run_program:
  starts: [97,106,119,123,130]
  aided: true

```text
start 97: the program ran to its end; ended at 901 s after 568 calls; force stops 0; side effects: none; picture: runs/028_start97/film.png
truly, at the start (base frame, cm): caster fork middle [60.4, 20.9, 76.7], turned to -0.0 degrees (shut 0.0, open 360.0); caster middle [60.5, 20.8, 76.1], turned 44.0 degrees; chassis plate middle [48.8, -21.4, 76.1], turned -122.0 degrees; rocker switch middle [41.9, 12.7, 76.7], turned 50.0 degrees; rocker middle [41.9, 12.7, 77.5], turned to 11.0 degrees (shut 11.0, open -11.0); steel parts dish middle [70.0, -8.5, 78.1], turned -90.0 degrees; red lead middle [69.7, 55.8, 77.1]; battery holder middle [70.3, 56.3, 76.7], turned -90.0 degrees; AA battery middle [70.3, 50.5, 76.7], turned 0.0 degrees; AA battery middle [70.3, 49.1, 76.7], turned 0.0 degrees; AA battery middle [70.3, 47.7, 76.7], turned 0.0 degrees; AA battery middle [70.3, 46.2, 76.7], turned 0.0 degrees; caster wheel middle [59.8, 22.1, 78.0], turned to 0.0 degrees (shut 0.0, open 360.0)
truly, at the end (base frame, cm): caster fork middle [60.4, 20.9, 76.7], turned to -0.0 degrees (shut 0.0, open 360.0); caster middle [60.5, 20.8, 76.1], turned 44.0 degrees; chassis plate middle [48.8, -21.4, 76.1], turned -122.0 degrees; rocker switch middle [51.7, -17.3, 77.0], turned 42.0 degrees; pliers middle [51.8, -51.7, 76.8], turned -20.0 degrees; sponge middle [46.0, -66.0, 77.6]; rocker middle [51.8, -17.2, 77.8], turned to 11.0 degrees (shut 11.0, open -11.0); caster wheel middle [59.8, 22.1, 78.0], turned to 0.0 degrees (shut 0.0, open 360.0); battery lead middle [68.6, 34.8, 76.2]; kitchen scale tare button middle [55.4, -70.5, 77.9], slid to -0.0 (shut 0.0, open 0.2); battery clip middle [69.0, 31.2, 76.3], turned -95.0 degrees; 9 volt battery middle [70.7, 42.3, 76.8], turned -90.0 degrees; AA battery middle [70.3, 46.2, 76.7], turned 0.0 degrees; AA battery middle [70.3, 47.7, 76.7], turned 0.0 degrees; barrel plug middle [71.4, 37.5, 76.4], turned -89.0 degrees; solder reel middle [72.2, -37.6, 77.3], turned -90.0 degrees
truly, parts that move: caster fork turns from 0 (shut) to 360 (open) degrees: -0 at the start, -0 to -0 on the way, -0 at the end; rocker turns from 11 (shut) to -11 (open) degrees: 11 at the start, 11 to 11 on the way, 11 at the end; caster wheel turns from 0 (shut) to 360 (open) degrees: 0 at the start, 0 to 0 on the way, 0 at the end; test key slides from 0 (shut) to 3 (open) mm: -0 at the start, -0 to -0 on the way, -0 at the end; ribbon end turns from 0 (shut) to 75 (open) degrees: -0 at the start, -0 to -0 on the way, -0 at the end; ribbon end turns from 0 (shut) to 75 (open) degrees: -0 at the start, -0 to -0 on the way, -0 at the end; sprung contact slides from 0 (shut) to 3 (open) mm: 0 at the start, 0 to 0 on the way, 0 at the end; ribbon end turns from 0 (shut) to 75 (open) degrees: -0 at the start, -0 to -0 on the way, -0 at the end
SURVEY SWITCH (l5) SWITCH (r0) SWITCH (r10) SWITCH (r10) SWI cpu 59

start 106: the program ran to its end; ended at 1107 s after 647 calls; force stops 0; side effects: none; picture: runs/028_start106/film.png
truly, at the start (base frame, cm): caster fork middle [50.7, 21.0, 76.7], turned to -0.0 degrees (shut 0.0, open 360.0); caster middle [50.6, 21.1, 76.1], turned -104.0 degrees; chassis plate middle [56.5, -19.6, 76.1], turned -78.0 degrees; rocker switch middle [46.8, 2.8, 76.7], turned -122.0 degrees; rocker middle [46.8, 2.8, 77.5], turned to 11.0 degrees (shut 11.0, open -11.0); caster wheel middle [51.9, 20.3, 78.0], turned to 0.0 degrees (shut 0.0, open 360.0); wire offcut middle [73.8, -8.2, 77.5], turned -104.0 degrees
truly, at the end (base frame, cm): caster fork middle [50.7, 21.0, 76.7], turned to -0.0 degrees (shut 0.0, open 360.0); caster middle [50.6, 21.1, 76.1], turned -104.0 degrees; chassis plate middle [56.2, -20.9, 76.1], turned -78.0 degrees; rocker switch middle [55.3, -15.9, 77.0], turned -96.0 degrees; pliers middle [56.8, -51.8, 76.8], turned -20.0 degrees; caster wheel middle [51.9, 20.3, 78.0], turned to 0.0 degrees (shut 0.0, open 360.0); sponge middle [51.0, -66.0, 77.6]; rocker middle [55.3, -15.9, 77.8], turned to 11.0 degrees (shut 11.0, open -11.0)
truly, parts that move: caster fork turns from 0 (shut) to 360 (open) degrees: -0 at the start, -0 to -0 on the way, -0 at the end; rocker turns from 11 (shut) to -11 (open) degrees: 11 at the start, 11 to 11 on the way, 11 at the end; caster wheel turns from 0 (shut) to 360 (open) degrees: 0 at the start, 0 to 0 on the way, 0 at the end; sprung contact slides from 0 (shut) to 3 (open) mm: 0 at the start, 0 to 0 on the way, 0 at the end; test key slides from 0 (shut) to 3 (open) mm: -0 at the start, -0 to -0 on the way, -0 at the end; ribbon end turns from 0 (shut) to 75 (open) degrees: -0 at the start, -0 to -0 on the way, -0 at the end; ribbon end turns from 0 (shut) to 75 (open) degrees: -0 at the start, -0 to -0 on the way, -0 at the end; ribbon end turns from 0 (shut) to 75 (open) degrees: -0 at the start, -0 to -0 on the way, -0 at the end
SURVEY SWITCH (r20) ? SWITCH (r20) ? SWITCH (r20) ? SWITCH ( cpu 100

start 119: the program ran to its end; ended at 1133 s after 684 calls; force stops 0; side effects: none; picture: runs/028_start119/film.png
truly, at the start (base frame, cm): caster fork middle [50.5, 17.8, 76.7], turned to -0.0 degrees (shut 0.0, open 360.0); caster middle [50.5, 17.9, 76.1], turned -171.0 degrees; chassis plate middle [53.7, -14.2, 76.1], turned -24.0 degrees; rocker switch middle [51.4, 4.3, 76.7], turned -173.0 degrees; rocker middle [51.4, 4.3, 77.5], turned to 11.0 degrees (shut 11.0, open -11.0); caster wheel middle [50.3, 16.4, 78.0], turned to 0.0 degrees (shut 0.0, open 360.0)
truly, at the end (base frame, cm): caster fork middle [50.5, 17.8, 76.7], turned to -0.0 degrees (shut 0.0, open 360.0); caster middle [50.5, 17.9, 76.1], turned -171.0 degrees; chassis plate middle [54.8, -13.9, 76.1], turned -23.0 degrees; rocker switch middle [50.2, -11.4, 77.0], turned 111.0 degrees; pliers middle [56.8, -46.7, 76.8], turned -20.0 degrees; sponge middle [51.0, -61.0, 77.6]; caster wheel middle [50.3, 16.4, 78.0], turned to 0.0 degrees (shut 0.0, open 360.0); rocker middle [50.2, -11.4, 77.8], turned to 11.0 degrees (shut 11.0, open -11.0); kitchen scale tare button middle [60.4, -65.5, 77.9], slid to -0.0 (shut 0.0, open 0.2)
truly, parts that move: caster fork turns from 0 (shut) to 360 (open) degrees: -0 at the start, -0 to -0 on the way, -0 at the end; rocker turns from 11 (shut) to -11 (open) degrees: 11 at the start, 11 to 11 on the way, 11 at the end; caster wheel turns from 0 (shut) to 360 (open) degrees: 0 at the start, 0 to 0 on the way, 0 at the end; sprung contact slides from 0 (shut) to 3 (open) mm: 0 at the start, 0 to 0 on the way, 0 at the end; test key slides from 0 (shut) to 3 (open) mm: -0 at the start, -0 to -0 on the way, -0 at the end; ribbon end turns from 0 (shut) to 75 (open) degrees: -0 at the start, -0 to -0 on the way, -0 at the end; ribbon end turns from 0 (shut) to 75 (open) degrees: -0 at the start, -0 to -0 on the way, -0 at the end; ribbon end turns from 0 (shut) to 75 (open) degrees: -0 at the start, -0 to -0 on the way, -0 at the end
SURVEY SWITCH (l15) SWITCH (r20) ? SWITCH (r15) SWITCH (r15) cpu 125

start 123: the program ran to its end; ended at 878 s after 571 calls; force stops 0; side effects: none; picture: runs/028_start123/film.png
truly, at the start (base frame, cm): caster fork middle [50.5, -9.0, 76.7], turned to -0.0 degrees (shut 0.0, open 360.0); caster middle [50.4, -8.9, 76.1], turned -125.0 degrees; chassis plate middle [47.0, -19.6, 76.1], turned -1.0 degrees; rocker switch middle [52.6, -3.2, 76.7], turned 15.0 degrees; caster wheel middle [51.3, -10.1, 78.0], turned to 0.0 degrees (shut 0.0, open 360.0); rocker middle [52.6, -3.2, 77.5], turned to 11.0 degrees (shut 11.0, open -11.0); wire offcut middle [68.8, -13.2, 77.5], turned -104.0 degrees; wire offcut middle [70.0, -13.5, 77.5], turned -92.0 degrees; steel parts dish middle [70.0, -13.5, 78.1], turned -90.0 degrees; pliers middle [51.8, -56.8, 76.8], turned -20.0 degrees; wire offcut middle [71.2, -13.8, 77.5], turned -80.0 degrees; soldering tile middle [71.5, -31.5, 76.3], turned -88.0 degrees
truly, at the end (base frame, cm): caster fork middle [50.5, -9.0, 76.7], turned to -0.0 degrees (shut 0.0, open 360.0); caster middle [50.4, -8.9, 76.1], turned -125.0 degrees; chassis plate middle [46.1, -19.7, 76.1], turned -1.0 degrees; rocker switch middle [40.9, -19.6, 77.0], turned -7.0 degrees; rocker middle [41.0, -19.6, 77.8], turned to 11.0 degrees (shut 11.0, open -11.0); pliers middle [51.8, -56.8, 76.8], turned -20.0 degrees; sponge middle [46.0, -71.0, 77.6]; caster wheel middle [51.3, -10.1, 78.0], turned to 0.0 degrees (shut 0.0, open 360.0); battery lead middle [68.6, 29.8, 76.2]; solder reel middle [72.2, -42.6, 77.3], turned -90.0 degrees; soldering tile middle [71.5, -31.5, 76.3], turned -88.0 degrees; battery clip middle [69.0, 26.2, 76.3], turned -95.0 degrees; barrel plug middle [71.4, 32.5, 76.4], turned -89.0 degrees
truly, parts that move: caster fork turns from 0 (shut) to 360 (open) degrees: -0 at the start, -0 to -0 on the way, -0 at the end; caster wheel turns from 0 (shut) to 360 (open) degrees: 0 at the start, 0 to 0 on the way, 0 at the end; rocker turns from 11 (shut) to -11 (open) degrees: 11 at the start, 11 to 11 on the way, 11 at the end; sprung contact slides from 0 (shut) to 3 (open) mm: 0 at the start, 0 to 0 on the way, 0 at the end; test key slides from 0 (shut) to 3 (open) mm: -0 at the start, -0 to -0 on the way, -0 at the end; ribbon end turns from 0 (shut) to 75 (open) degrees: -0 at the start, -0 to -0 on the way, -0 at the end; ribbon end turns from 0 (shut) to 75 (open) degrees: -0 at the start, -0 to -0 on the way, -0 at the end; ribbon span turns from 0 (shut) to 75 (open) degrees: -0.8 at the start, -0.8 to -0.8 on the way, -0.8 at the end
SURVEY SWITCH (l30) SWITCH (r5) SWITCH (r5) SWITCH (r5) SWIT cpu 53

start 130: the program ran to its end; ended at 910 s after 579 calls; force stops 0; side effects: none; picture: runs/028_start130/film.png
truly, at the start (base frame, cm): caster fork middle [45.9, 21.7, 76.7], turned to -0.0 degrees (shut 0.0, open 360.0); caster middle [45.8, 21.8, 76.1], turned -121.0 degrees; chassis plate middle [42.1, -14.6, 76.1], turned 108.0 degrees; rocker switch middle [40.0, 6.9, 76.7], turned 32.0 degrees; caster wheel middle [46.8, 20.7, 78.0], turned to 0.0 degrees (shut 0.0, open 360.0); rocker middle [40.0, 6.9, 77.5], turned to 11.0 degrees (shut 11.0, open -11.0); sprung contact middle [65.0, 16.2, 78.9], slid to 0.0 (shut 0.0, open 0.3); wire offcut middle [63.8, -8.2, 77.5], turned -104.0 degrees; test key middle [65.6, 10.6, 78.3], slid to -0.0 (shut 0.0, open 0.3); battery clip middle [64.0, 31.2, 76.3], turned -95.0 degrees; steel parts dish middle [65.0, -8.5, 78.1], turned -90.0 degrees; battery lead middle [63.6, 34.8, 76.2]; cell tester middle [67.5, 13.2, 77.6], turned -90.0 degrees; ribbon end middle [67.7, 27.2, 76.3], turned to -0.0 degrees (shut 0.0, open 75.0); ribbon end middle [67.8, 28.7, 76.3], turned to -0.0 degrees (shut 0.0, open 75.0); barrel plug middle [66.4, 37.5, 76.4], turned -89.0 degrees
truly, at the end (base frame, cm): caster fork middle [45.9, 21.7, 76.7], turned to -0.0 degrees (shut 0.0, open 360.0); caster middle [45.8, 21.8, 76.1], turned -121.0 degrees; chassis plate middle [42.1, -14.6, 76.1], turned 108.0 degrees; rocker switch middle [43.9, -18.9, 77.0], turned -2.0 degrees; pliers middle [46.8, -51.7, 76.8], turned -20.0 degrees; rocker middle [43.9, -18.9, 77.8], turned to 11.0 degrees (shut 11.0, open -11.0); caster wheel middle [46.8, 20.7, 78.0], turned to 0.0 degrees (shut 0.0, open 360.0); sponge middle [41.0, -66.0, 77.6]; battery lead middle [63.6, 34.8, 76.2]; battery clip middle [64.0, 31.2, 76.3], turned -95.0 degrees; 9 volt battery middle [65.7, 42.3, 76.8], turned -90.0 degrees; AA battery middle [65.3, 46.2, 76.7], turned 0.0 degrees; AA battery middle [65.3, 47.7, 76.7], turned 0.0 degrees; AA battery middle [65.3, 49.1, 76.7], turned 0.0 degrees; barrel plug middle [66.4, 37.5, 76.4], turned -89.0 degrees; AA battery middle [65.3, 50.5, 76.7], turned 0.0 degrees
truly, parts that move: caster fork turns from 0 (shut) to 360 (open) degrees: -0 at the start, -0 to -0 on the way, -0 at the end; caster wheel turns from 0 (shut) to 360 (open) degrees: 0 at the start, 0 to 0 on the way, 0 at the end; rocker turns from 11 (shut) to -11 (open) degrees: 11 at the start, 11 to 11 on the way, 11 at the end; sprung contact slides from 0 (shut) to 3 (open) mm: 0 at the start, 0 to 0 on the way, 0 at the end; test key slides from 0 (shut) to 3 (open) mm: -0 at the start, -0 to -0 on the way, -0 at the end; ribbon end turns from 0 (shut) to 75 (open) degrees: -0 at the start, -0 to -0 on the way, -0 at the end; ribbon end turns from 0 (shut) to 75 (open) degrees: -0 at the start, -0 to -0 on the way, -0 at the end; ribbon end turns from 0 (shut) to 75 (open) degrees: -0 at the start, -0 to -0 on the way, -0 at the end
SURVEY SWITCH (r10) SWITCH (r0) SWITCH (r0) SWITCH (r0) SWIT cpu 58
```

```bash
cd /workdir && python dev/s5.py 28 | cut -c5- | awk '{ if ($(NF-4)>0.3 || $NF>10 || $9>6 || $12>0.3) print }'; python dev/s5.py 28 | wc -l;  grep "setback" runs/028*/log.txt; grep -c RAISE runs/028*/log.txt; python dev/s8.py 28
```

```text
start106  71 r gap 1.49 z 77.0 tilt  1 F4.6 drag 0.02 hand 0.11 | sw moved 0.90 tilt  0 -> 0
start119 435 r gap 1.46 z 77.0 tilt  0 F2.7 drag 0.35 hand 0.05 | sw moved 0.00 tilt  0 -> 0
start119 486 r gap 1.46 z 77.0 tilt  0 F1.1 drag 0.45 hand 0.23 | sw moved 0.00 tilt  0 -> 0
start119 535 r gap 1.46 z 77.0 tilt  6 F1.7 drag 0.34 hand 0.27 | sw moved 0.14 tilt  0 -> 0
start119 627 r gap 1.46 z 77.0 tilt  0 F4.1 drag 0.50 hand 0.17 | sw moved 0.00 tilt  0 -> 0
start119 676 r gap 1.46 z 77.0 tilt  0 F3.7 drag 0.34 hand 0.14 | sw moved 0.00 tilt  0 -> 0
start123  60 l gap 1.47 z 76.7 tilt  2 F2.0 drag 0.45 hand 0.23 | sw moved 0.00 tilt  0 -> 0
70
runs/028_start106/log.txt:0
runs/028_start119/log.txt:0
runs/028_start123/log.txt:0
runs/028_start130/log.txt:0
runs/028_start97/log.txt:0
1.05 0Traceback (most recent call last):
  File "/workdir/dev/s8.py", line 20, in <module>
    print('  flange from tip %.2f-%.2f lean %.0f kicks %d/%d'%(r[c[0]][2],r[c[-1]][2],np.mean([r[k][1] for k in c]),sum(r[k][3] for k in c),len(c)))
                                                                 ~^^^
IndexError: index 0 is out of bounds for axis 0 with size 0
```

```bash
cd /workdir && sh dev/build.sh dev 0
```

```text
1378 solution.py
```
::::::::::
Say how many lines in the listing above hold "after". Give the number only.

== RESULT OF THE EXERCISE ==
5